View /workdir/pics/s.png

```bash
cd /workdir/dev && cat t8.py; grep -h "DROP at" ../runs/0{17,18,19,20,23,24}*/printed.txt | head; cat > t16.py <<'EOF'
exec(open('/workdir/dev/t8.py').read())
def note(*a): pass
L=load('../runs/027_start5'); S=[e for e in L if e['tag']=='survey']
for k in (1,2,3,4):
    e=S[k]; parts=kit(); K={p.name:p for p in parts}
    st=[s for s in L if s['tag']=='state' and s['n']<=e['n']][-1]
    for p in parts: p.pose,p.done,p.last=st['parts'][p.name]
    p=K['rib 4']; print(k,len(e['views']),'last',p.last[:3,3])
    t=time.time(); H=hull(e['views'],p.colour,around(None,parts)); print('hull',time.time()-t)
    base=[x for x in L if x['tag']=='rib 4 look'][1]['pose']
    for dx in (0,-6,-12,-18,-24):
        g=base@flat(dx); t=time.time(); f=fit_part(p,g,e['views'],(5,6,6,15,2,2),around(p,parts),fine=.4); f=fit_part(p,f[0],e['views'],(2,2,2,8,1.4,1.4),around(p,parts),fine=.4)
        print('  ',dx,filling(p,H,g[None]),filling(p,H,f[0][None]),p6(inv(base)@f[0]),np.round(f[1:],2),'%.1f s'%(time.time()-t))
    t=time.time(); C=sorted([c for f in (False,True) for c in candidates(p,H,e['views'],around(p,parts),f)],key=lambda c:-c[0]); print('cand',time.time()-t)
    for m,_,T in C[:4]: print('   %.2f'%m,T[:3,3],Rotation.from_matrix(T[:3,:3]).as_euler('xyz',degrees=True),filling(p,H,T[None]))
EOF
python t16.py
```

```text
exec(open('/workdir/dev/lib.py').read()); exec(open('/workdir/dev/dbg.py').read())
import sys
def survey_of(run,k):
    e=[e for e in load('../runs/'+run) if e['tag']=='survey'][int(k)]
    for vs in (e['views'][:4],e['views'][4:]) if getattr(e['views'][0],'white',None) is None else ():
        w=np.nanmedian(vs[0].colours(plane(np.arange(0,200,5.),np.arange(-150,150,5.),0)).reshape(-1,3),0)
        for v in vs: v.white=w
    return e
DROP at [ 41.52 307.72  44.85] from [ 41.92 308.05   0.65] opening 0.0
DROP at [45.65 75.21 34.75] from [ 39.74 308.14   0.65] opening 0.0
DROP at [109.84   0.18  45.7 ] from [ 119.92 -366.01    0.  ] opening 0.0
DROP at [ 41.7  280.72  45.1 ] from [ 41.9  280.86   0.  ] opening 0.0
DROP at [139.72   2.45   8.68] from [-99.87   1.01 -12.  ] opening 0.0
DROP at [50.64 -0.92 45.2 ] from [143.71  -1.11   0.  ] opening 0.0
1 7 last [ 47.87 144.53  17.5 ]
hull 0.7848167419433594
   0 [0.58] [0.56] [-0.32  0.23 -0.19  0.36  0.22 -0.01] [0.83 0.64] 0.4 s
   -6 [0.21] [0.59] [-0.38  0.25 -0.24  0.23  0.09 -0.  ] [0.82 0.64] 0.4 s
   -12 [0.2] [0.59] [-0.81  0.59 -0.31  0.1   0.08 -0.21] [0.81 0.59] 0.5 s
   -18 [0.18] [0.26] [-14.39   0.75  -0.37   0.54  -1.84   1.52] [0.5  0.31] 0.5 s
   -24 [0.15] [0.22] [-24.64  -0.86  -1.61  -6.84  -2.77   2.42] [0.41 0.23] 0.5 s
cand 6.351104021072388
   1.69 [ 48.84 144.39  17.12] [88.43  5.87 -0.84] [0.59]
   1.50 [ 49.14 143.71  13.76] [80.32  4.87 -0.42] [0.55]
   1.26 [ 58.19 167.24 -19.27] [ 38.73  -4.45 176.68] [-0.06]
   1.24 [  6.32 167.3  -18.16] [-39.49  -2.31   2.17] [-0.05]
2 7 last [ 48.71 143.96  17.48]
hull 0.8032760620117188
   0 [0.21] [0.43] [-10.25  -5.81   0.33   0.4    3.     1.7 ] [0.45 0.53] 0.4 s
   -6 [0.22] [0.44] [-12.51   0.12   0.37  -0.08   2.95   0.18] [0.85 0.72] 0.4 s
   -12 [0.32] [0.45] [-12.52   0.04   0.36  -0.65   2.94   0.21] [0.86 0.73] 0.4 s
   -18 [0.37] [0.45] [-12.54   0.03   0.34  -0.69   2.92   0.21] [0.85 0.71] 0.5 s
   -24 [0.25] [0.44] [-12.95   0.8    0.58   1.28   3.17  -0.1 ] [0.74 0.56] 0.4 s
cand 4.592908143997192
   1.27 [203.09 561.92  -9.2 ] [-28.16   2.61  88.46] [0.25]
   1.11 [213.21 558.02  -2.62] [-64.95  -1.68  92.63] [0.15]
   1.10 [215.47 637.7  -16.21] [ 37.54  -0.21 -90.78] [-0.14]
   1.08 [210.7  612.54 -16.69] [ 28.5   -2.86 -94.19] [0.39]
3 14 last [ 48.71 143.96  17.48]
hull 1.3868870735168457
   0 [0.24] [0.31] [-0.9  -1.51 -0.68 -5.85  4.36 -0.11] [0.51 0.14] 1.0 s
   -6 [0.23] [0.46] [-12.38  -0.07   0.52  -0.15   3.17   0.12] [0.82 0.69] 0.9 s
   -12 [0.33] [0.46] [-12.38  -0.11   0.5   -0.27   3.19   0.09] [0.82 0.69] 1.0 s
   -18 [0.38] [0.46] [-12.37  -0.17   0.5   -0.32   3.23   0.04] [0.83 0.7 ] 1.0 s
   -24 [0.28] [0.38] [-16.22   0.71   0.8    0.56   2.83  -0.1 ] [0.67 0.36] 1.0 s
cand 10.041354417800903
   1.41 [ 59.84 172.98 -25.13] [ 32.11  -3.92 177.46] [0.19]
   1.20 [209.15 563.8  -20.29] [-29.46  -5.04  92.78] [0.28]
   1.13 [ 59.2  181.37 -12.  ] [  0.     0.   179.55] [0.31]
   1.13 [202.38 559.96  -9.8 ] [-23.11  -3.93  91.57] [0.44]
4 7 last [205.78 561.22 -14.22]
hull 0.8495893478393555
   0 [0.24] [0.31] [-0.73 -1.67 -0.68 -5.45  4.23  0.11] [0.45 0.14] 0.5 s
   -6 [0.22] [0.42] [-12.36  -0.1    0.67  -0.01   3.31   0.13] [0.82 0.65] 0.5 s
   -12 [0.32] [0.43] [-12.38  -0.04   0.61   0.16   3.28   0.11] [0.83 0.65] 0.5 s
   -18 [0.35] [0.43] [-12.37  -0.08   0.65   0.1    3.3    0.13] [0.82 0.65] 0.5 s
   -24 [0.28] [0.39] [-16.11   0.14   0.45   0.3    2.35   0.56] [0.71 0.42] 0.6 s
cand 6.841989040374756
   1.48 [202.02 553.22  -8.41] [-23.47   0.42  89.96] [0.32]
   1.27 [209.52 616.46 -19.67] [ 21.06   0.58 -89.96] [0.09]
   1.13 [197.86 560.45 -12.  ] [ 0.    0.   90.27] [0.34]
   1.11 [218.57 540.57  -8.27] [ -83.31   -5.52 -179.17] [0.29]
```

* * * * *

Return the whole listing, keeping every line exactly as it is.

View /workdir/pics/s.png

```bash
cd /workdir/dev && cat t8.py; grep -h "DROP at" ../runs/0{17,18,19,20,23,24}*/printed.txt | head; cat > t16.py <<'EOF'
exec(open('/workdir/dev/t8.py').read())
def note(*a): pass
L=load('../runs/027_start5'); S=[e for e in L if e['tag']=='survey']
for k in (1,2,3,4):
    e=S[k]; parts=kit(); K={p.name:p for p in parts}
    st=[s for s in L if s['tag']=='state' and s['n']<=e['n']][-1]
    for p in parts: p.pose,p.done,p.last=st['parts'][p.name]
    p=K['rib 4']; print(k,len(e['views']),'last',p.last[:3,3])
    t=time.time(); H=hull(e['views'],p.colour,around(None,parts)); print('hull',time.time()-t)
    base=[x for x in L if x['tag']=='rib 4 look'][1]['pose']
    for dx in (0,-6,-12,-18,-24):
        g=base@flat(dx); t=time.time(); f=fit_part(p,g,e['views'],(5,6,6,15,2,2),around(p,parts),fine=.4); f=fit_part(p,f[0],e['views'],(2,2,2,8,1.4,1.4),around(p,parts),fine=.4)
        print('  ',dx,filling(p,H,g[None]),filling(p,H,f[0][None]),p6(inv(base)@f[0]),np.round(f[1:],2),'%.1f s'%(time.time()-t))
    t=time.time(); C=sorted([c for f in (False,True) for c in candidates(p,H,e['views'],around(p,parts),f)],key=lambda c:-c[0]); print('cand',time.time()-t)
    for m,_,T in C[:4]: print('   %.2f'%m,T[:3,3],Rotation.from_matrix(T[:3,:3]).as_euler('xyz',degrees=True),filling(p,H,T[None]))
EOF
python t16.py
```

```text
exec(open('/workdir/dev/lib.py').read()); exec(open('/workdir/dev/dbg.py').read())
import sys
def survey_of(run,k):
    e=[e for e in load('../runs/'+run) if e['tag']=='survey'][int(k)]
    for vs in (e['views'][:4],e['views'][4:]) if getattr(e['views'][0],'white',None) is None else ():
        w=np.nanmedian(vs[0].colours(plane(np.arange(0,200,5.),np.arange(-150,150,5.),0)).reshape(-1,3),0)
        for v in vs: v.white=w
    return e
DROP at [ 41.52 307.72  44.85] from [ 41.92 308.05   0.65] opening 0.0
DROP at [45.65 75.21 34.75] from [ 39.74 308.14   0.65] opening 0.0
DROP at [109.84   0.18  45.7 ] from [ 119.92 -366.01    0.  ] opening 0.0
DROP at [ 41.7  280.72  45.1 ] from [ 41.9  280.86   0.  ] opening 0.0
DROP at [139.72   2.45   8.68] from [-99.87   1.01 -12.  ] opening 0.0
DROP at [50.64 -0.92 45.2 ] from [143.71  -1.11   0.  ] opening 0.0
1 7 last [ 47.87 144.53  17.5 ]
hull 0.7848167419433594
   0 [0.58] [0.56] [-0.32  0.23 -0.19  0.36  0.22 -0.01] [0.83 0.64] 0.4 s
   -6 [0.21] [0.59] [-0.38  0.25 -0.24  0.23  0.09 -0.  ] [0.82 0.64] 0.4 s
   -12 [0.2] [0.59] [-0.81  0.59 -0.31  0.1   0.08 -0.21] [0.81 0.59] 0.5 s
   -18 [0.18] [0.26] [-14.39   0.75  -0.37   0.54  -1.84   1.52] [0.5  0.31] 0.5 s
   -24 [0.15] [0.22] [-24.64  -0.86  -1.61  -6.84  -2.77   2.42] [0.41 0.23] 0.5 s
cand 6.351104021072388
   1.69 [ 48.84 144.39  17.12] [88.43  5.87 -0.84] [0.59]
   1.50 [ 49.14 143.71  13.76] [80.32  4.87 -0.42] [0.55]
   1.26 [ 58.19 167.24 -19.27] [ 38.73  -4.45 176.68] [-0.06]
   1.24 [  6.32 167.3  -18.16] [-39.49  -2.31   2.17] [-0.05]
2 7 last [ 48.71 143.96  17.48]
hull 0.8032760620117188
   0 [0.21] [0.43] [-10.25  -5.81   0.33   0.4    3.     1.7 ] [0.45 0.53] 0.4 s
   -6 [0.22] [0.44] [-12.51   0.12   0.37  -0.08   2.95   0.18] [0.85 0.72] 0.4 s
   -12 [0.32] [0.45] [-12.52   0.04   0.36  -0.65   2.94   0.21] [0.86 0.73] 0.4 s
   -18 [0.37] [0.45] [-12.54   0.03   0.34  -0.69   2.92   0.21] [0.85 0.71] 0.5 s
   -24 [0.25] [0.44] [-12.95   0.8    0.58   1.28   3.17  -0.1 ] [0.74 0.56] 0.4 s
cand 4.592908143997192
   1.27 [203.09 561.92  -9.2 ] [-28.16   2.61  88.46] [0.25]
   1.11 [213.21 558.02  -2.62] [-64.95  -1.68  92.63] [0.15]
   1.10 [215.47 637.7  -16.21] [ 37.54  -0.21 -90.78] [-0.14]
   1.08 [210.7  612.54 -16.69] [ 28.5   -2.86 -94.19] [0.39]
3 14 last [ 48.71 143.96  17.48]
hull 1.3868870735168457
   0 [0.24] [0.31] [-0.9  -1.51 -0.68 -5.85  4.36 -0.11] [0.51 0.14] 1.0 s
   -6 [0.23] [0.46] [-12.38  -0.07   0.52  -0.15   3.17   0.12] [0.82 0.69] 0.9 s
   -12 [0.33] [0.46] [-12.38  -0.11   0.5   -0.27   3.19   0.09] [0.82 0.69] 1.0 s
   -18 [0.38] [0.46] [-12.37  -0.17   0.5   -0.32   3.23   0.04] [0.83 0.7 ] 1.0 s
   -24 [0.28] [0.38] [-16.22   0.71   0.8    0.56   2.83  -0.1 ] [0.67 0.36] 1.0 s
cand 10.041354417800903
   1.41 [ 59.84 172.98 -25.13] [ 32.11  -3.92 177.46] [0.19]
   1.20 [209.15 563.8  -20.29] [-29.46  -5.04  92.78] [0.28]
   1.13 [ 59.2  181.37 -12.  ] [  0.     0.   179.55] [0.31]
   1.13 [202.38 559.96  -9.8 ] [-23.11  -3.93  91.57] [0.44]
4 7 last [205.78 561.22 -14.22]
hull 0.8495893478393555
   0 [0.24] [0.31] [-0.73 -1.67 -0.68 -5.45  4.23  0.11] [0.45 0.14] 0.5 s
   -6 [0.22] [0.42] [-12.36  -0.1    0.67  -0.01   3.31   0.13] [0.82 0.65] 0.5 s
   -12 [0.32] [0.43] [-12.38  -0.04   0.61   0.16   3.28   0.11] [0.83 0.65] 0.5 s
   -18 [0.35] [0.43] [-12.37  -0.08   0.65   0.1    3.3    0.13] [0.82 0.65] 0.5 s
   -24 [0.28] [0.39] [-16.11   0.14   0.45   0.3    2.35   0.56] [0.71 0.42] 0.6 s
cand 6.841989040374756
   1.48 [202.02 553.22  -8.41] [-23.47   0.42  89.96] [0.32]
   1.27 [209.52 616.46 -19.67] [ 21.06   0.58 -89.96] [0.09]
   1.13 [197.86 560.45 -12.  ] [ 0.    0.   90.27] [0.34]
   1.11 [218.57 540.57  -8.27] [ -83.31   -5.52 -179.17] [0.29]
```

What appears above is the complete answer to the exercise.